HIV-1 is notorious for evading the immune system's attacks by constantly mutating, but the new antibodies are able to throw a wrench in that strategy. The key is in the combination. The antibodies target HIV-1's surface protein gp160, a large molecule that forms a spike that seeks out host cells and attaches to them. One antibody alone wasn't enough to quell the virus; neither was a mix of three. But five of them in unison proved too complicated for gp160 to mutate its way out of.

The researchers used "humanized" mice for the study, provided by Alexander Ploss in the Laboratory of Virology and Infectious Disease, because normal mice don't have the right receptors to be infected with HIV-1.
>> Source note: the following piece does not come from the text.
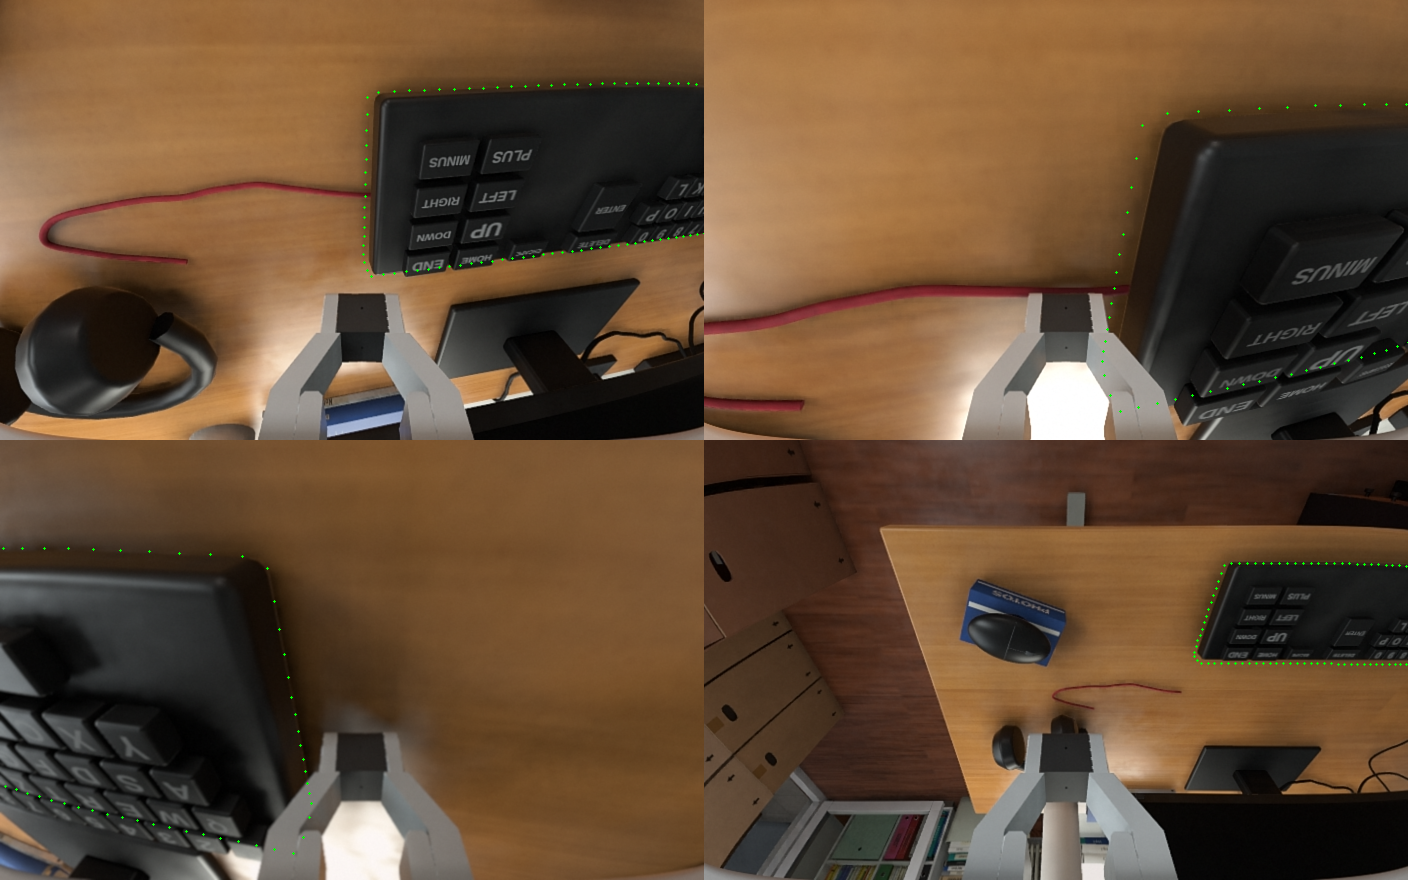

"Although HIV-1 infection in humanized mice differs in many important aspects from infection in humans, the results are encouraging to investigate these antibodies in clinical trials," says Klein. "It also may be that a combination of antibodies and the already established antiretroviral therapy is more efficacious than either alone," says Klein.

"If this could be used as a treatment one day, it is conceivable that patients would only need to take traditional drugs until the virus is controlled, and then receive antibodies every two to three months to maintain that control. We're eager to explore if a benefit in HIV-1-treatment can be achieved in humans."